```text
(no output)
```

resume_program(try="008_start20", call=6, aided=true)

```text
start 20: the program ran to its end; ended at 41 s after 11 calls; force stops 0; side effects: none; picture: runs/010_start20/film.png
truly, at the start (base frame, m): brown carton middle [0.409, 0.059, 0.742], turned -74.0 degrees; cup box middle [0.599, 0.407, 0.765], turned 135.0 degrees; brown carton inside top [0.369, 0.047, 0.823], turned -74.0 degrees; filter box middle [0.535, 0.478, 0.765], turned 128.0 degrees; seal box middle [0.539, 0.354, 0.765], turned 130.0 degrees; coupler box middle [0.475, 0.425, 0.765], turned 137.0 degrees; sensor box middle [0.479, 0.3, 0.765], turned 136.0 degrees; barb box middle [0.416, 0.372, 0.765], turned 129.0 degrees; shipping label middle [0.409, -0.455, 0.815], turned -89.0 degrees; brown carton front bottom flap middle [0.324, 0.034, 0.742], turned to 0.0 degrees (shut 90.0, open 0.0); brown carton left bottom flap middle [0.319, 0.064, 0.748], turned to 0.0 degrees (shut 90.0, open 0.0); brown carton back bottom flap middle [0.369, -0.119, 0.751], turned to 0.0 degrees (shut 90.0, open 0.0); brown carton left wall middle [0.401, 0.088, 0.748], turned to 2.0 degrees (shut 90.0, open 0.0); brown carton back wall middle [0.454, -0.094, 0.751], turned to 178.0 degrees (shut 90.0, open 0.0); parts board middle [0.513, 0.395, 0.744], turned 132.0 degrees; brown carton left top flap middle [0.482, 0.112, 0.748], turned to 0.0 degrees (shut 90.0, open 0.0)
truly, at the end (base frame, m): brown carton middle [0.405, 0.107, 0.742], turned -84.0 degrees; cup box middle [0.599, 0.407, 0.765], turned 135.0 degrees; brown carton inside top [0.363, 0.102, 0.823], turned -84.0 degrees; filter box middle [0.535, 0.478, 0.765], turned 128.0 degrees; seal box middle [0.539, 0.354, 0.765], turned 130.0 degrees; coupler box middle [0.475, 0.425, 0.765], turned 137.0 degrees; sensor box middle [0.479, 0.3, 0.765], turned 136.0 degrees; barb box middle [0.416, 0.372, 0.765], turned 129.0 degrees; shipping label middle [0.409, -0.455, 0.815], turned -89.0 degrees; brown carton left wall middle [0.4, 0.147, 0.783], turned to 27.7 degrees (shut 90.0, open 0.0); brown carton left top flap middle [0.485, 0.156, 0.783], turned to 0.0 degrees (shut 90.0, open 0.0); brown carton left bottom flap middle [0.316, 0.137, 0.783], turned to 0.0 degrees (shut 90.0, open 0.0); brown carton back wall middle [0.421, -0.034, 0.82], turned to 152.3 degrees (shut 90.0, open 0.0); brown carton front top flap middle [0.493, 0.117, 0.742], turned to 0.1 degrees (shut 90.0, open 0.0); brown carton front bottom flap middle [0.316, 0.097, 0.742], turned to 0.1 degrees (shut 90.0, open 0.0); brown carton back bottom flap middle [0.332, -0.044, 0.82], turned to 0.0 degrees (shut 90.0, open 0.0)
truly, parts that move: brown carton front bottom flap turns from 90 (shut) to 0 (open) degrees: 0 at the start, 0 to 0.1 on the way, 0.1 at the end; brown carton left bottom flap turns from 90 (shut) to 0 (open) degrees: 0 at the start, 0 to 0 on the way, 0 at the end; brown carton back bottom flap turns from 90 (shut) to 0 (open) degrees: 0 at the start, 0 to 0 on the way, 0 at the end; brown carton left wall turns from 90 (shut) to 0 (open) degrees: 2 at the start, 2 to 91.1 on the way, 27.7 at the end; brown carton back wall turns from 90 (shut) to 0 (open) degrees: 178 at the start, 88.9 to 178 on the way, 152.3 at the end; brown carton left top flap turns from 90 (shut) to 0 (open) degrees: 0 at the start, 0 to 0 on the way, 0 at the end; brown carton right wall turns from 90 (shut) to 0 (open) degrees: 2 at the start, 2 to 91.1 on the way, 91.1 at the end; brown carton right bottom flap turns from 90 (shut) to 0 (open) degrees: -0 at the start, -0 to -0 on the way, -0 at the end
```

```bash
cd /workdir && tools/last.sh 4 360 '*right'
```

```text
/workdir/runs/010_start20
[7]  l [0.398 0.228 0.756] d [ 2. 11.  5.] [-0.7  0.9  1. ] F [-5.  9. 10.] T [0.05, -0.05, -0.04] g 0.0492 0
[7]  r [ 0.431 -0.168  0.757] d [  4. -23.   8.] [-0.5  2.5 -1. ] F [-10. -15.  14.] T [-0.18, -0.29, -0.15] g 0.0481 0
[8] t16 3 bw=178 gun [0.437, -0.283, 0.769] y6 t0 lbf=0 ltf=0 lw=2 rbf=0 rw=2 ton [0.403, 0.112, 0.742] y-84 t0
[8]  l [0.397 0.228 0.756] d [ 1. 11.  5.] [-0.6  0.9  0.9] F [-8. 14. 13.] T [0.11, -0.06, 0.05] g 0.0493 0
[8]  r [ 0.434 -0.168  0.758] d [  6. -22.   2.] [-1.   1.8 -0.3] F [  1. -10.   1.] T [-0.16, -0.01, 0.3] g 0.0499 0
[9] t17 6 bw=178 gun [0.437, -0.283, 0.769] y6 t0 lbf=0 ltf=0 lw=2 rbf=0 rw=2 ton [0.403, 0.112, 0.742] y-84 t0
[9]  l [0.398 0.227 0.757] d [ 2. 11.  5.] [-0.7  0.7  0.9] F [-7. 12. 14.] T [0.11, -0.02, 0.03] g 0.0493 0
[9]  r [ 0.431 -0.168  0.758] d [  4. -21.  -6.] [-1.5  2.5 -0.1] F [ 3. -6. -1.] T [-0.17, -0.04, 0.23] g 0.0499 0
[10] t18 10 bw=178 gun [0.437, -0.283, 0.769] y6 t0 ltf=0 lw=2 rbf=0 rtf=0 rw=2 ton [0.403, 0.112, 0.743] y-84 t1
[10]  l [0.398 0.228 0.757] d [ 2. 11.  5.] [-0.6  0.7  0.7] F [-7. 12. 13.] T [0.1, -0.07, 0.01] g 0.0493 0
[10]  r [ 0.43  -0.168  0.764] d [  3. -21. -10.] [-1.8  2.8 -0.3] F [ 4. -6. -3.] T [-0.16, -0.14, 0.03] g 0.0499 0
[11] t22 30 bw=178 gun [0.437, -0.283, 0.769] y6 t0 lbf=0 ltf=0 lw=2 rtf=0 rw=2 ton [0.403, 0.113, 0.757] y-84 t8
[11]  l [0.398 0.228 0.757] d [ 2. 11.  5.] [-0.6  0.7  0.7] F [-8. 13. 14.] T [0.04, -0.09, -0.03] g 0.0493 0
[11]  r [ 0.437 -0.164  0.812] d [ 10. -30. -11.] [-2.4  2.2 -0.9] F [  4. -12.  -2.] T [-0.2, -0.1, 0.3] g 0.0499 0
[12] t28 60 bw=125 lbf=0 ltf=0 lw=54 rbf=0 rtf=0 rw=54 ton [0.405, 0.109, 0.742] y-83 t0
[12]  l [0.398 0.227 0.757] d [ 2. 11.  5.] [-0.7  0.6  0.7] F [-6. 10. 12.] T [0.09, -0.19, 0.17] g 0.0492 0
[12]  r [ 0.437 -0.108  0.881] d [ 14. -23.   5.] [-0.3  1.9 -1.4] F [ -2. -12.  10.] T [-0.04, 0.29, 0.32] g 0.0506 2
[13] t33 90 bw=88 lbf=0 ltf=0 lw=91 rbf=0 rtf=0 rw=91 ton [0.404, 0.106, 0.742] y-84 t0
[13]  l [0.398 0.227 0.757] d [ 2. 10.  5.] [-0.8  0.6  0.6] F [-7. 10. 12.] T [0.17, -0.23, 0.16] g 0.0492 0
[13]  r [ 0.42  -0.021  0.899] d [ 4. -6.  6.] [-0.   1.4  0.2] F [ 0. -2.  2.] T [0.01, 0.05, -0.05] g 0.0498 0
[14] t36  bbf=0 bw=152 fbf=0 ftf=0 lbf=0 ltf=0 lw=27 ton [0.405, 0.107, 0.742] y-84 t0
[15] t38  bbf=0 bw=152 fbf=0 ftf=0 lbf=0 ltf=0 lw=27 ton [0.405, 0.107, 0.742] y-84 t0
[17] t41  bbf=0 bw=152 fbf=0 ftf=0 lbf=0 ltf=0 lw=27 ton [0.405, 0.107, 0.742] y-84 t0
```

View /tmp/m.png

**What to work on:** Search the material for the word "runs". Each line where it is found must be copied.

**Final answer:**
start 20: the program ran to its end; ended at 41 s after 11 calls; force stops 0; side effects: none; picture: runs/010_start20/film.png
/workdir/runs/010_start20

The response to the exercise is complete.